Diversity to Focus

 

We live in an extraordinary country, which I think many people are too busy in their own lives to appreciate. We are remarkably diverse, as those of you who have traveled can attest to personally. From the slow, swampy South to the cold stoicism of New England, through the meat-’n-potatoes Rust Belt and the ever-waving grainy Mid West across the butte-butt Mountain Zone to the Pacific Coast. And here in The Golden State, you see a wide range of cultures that mirrors the diversity of the country itself, from the peg-toothed rednecks in the scattered ruralites to the presque-sophisticates of the urban centers, from the Sillycon Valley techies and the social pioneers of Sodom and Marin.

And did I mention Southern California, which is different from everywhere by a long shot and then some? The population of the Los Angeles metropolitan area is larger than many of the countries of the world, and peopled by probably most of them. This part of California, this part of the United States, seems to be a magnet both domestically and internationally, attracting Nathaneal West’s locusts by the gazillions, often for reasons unclear.

Some wanted to be stars, and even if most were beyond-the-pale delusional, some still deserved credit for pursuing their dreams, from all odd corners of the Earth. Others were drawn to The Southland by manifest destiny, acting out of instinct rather than purpose. Some of the attraction was that the weather is warm during the winter; some was that the social climate explodes most standards.

Still, or maybe because, there are some extraordinary people here. We celebrated Christmas Day with a bunch of them. Eyad, Linda’s son-in-law, is a recent U.S. citizen; he moved here with his family from Jordan, married Daughter Denise, and fathered two on the brightest, most engaging boys one could imagine.

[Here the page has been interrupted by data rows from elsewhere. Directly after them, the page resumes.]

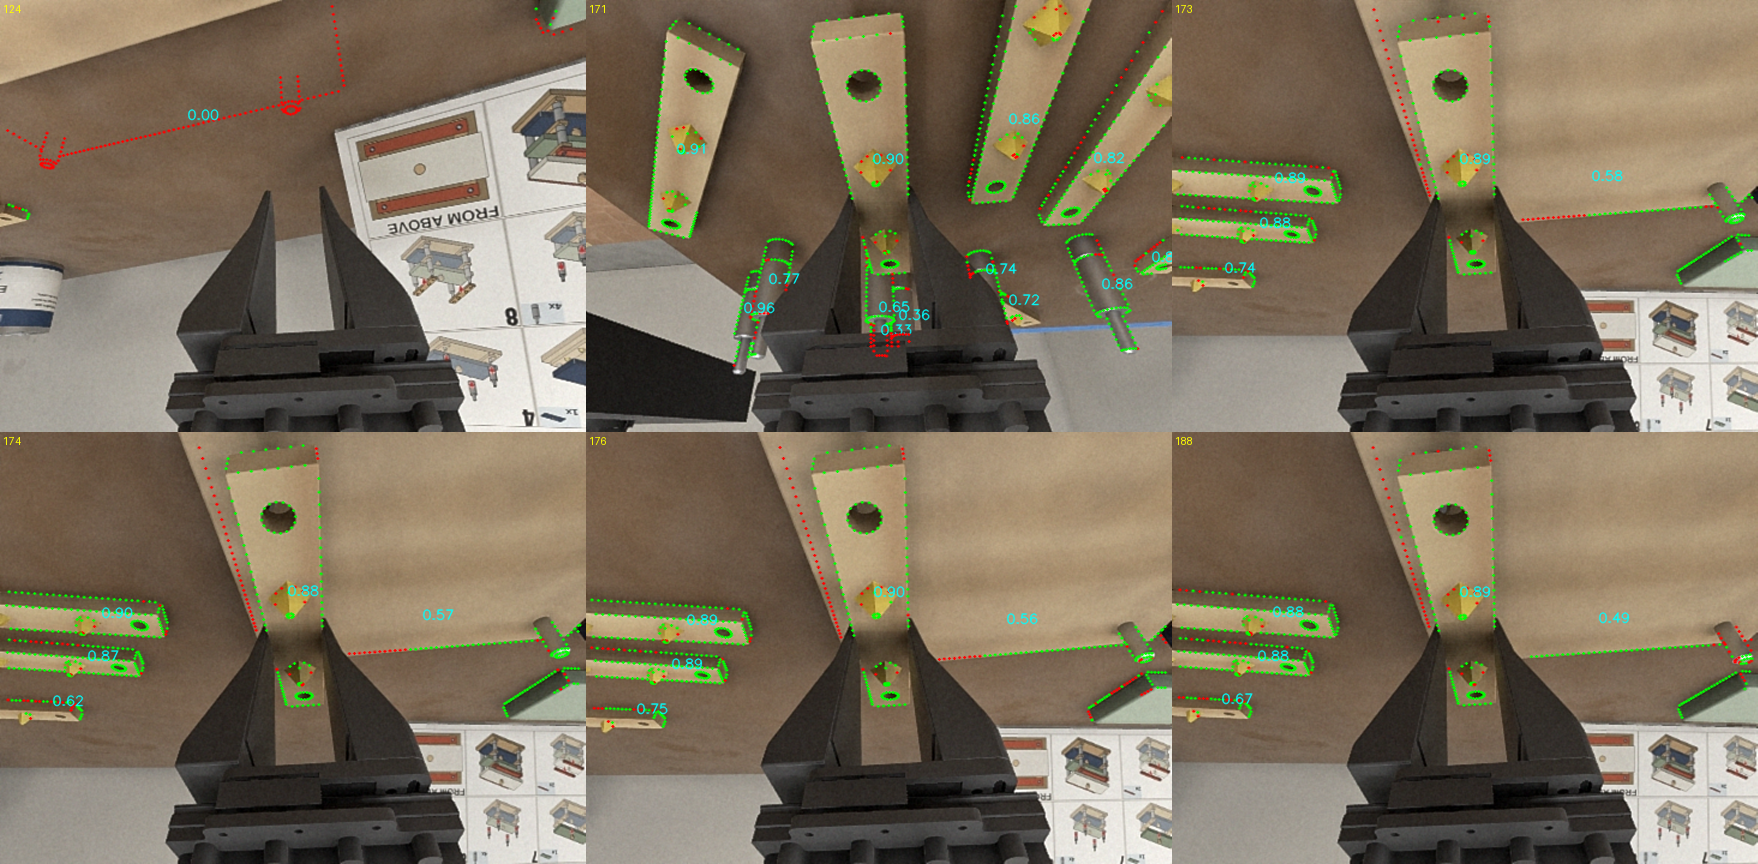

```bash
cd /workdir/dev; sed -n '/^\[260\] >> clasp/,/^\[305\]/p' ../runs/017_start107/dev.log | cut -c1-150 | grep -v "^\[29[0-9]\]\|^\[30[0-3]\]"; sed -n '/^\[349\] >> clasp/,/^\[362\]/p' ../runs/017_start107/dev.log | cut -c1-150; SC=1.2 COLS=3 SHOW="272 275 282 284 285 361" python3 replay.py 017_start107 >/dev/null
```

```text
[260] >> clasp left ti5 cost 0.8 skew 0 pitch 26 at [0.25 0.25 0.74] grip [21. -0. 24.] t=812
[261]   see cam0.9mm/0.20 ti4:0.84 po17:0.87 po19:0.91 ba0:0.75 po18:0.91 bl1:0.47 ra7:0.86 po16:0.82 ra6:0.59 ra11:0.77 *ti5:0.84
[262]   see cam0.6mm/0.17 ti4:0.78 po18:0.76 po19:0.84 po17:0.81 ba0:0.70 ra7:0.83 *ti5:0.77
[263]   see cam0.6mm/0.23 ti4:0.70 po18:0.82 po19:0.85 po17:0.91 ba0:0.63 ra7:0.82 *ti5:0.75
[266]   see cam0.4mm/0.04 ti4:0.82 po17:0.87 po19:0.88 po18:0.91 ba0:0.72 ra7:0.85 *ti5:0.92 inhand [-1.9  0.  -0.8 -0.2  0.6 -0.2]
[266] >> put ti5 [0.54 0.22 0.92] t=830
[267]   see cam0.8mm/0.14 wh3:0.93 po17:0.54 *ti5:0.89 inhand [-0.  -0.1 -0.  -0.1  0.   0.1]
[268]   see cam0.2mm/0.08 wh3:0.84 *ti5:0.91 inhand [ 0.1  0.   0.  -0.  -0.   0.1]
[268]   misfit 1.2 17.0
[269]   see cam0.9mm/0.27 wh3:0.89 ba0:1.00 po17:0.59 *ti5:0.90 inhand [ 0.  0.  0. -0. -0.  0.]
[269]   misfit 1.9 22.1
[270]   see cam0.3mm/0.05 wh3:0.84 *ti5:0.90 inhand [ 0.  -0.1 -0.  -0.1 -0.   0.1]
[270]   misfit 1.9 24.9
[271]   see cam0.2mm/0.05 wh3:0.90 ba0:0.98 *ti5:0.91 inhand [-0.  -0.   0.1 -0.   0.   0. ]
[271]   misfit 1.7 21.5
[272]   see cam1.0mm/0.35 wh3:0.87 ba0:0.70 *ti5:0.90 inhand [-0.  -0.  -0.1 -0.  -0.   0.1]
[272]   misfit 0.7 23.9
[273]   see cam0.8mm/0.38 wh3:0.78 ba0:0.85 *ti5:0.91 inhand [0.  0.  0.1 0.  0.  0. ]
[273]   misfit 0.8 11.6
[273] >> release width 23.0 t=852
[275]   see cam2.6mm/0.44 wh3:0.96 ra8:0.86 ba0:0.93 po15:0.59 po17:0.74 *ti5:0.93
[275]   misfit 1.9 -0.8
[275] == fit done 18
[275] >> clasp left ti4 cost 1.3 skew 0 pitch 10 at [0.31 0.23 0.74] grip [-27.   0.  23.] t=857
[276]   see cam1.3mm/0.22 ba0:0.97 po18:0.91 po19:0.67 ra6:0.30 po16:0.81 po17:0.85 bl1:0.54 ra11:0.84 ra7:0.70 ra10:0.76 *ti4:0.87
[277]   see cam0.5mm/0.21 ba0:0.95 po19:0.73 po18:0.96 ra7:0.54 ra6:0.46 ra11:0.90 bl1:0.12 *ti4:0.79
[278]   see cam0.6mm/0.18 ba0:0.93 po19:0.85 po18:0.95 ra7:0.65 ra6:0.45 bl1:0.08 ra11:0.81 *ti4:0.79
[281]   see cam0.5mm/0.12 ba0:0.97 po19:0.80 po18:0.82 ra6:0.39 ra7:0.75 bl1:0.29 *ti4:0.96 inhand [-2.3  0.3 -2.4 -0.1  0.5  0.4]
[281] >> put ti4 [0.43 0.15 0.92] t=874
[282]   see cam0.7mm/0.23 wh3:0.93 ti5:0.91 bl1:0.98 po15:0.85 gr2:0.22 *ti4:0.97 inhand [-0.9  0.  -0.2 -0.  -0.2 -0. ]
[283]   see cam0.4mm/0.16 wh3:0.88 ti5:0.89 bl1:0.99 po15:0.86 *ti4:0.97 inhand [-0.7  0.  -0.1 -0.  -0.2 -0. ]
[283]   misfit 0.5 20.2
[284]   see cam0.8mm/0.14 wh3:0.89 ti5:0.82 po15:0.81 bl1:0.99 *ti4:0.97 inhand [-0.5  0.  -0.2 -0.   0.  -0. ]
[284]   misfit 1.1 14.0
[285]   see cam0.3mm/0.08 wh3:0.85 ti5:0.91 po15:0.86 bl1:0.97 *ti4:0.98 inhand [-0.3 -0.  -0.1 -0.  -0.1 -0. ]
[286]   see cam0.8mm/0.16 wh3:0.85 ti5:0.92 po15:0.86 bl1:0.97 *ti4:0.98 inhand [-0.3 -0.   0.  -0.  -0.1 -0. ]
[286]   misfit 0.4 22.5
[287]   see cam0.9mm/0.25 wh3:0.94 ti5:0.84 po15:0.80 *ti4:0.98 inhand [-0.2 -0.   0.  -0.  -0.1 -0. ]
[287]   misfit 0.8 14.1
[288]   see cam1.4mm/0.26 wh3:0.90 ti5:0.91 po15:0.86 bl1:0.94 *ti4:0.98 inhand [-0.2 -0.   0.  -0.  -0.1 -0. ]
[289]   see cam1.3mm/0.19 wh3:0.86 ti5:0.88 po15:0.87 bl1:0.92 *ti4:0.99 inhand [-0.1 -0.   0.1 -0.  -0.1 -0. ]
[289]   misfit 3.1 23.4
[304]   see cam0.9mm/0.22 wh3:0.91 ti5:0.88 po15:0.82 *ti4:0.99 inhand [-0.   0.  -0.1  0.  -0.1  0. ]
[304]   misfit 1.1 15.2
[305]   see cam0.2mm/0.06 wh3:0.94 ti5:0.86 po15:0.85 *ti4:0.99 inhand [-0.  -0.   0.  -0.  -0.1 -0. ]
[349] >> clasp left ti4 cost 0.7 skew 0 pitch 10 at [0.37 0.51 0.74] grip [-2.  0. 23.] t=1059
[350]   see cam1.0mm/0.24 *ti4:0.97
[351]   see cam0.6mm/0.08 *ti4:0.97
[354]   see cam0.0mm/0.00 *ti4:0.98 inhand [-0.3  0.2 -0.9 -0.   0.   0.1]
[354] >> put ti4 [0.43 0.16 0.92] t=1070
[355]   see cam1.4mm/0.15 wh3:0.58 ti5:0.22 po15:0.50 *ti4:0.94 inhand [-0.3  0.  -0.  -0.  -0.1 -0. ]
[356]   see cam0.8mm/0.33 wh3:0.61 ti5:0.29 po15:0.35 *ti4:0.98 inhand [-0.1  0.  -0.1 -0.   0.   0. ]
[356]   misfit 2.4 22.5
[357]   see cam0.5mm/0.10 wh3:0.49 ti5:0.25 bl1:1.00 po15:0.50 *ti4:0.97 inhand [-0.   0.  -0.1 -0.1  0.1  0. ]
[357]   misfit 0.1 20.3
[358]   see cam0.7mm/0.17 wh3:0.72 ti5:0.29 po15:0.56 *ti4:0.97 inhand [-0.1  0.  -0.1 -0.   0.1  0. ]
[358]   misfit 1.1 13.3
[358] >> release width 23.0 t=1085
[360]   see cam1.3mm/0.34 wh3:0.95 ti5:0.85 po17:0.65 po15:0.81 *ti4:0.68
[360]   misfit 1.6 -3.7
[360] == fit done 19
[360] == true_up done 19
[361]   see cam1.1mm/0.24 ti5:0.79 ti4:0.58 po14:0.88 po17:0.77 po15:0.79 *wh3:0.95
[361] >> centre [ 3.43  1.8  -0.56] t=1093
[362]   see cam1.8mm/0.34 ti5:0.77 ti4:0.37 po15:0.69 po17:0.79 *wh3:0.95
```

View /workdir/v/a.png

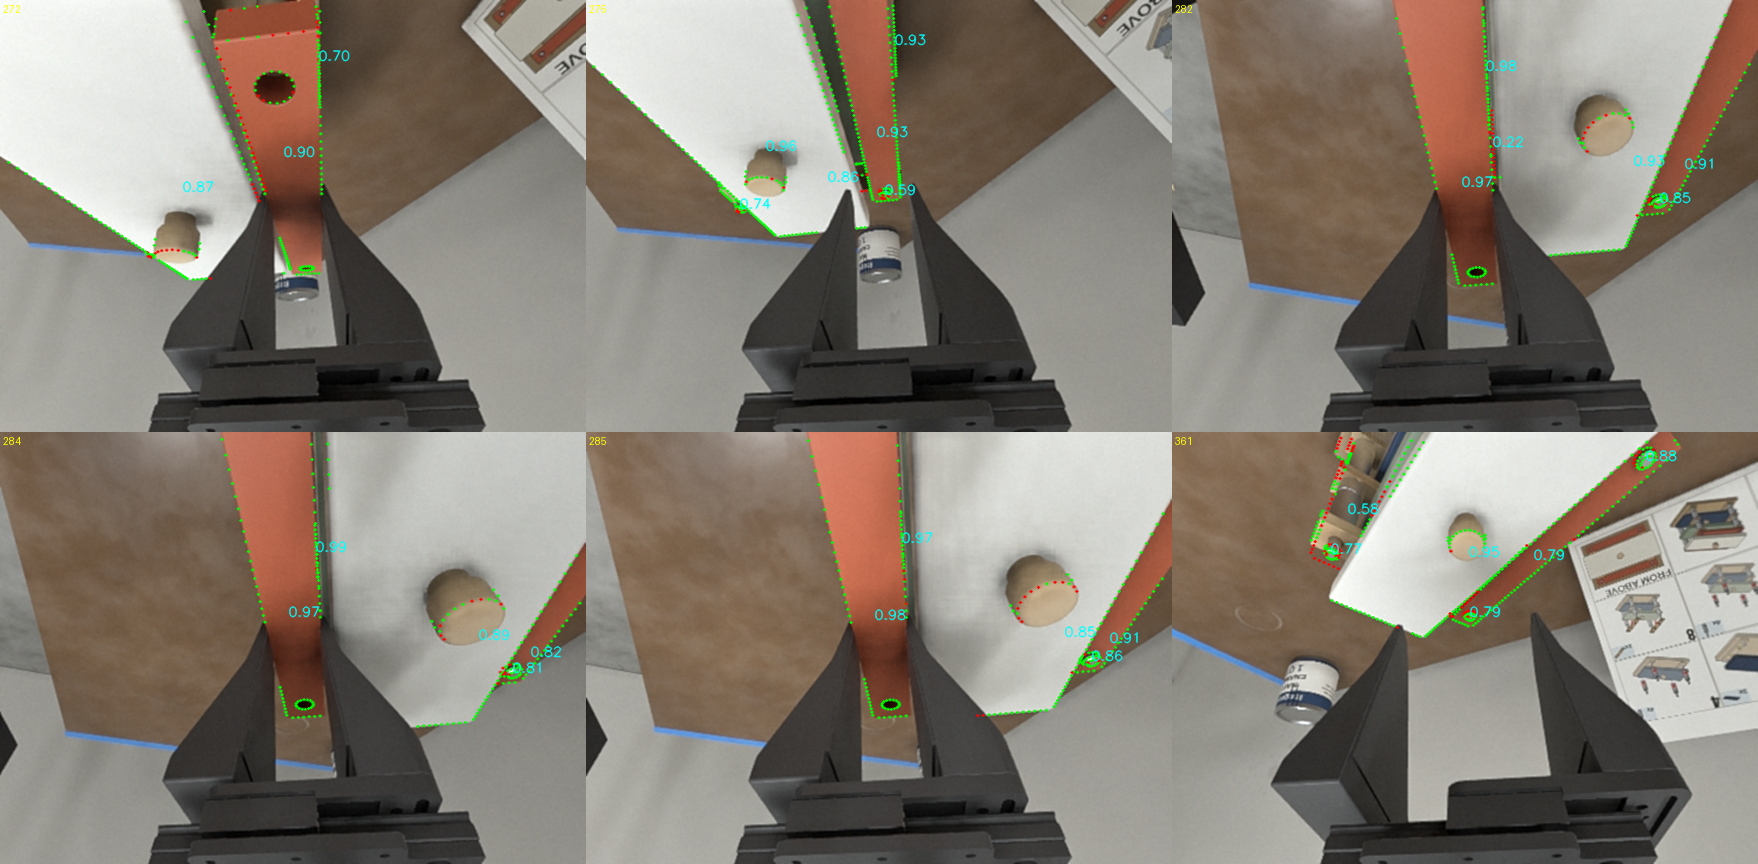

Carmen and her son dropped by for an early afternoon traditional dinner; she came from Canada many years ago, and on Christmas brought with her a nephew who smilingly tolerated my hobbled French.

Before our digestion was complete, The Lovely Linda and I were plying remarkably clear freeways to Pasadena, where we a-lighted at the new home of our friend Maddalena Serra. I have written of her before; she owns Cafe Maddalena in Dunsmuir, an hour north of Redding, where she produces some of the finest food every to delight an appreciative and discerning palate. She’s tiring of the restaurant business, at least from the owner-chef basis, and bought a small house with a huge garden in one of the lovely little neighborhoods you have to know where it is to find, as a place from which to spread her considerably talented wings. Will she teach art, sell her paintings or her drawings or her photographs? Will she manage an upscale dining establishment or hire herself out to a top-drawer bakery? Will she produce more radio or a cookbook? Any or all are possibilities.

But Christmas night saw her cooking for four friends. I won’t recount the menu, it would be unfair; suffice it to say that getting up from the table after five hours was a fight with gravity and reason. Complementing a repast that brings tears of joyful memory to the mind’s eye, were a fellow from France and another from Italy, both deliciously thoughtful and participatory. All three of these foreign-borns know more about America’s role on the world stage than most Americans. Rather than typical apathy or despondence, they sport awareness and grounded hope.

This is what and who our country is about, not just the diversity, but the depth, not the crippled myopia of slothful, but the expanded consciousness of a resolute global mind. This is not a paean to patriotism, false or true, but an expression of excitement about human potential. I have long thought, and now more than ever, that America is the confluence of the greatness of East and West, and the birthplace of the future of mankind. But hang on, the birthing process is a struggle.

And that’s SetonnoteS...I’m Tony Seton.